Empirical tests of these scaling models typically rely on traditional approaches that fit simple linear regressions to bivariate plots of log-transformed data for a single predicted relationship (i.e. for one particular property vs. another). The confidence intervals for key parameters (e.g. slopes) are examined to determine whether or not they contain a particular scaling model’s predicted value. This approach ignores the fact that many allometric models make predictions for a suite of interconnected relationships among multiple properties and does not allow for exploration of varying degrees of model complexity. Another issue is that classical methods for estimating the coefficients describing how a particular property of an organism scales with another property either ignore uncertainty in one of the variables (e.g. the ‘*x*-variable’) or employ relatively restrictive assumptions about variance terms when accounting for uncertainty in both variables (Warton *et al.* 2006). To address these issues, we describe a hierarchical Bayesian (HB) approach that simultaneously evaluates multiple predicted scaling relationships and explicitly accounts for uncertainty in all measured traits. This approach is applied to compare intraspecific differences in allometric relationships of plant morphology based on whole-plant and leaf datasets.

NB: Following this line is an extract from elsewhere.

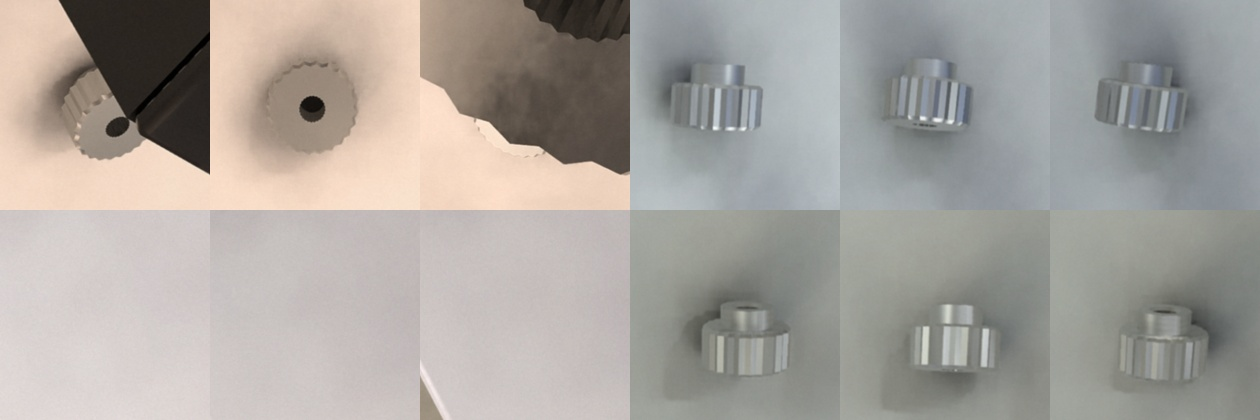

The allometric models we considered can be divided into three major categories: universal, constrained, and specialized (Table 1). Universal models are derived from physical first principles and are expected to be universally applicable both within and across species. These models yield specific numerical predictions for a suite of allometric exponents, and the numerical values are assumed to be the same across all individuals and species. In constrained models, the scaling exponents may take on a wide array of numerical values, but these values are ‘constrained’ by physical design principles. That is, assumptions about biological limitations result in the scaling exponents for one allometry to be expressed as a function of the exponents describing other allometries. In contrast, specialized models are highly flexible ones that do not arise from underlying physical or biological assumptions. In these models, the allometric exponents are only constrained by simple logical (i.e. algebraic) relationships such that each species may take-on unique (or ‘specialized’) exponent values. Our objective is to compare the predictive power of different scaling models, representing different levels of complexity, while accounting for the fact that universal models inherently involve fewer free parameters than constrained models, which involve fewer free parameters than specialized models. We utilize three large allometric datasets of plant and leaf traits containing in total 2362 individuals from 110 species to evaluate the ability of the universal, constrained, and specialized models to fit observed data and to determine if the universal models satisfactorily capture observed allometric patterns.

We first define the scaling models to be compared and highlight the predictions made by each model. Next, we describe an HB approach for evaluating the predictive power of scaling models of varying complexity. We compare the performance of the different scaling models in two primary ways: (i) we compare the posterior distributions of the population-level scaling exponents to predictions from universal models, and (ii) we rigorously evaluate the ability of each scaling model to predict the observed data via model goodness-of-fit comparisons and estimates of posterior predictive loss.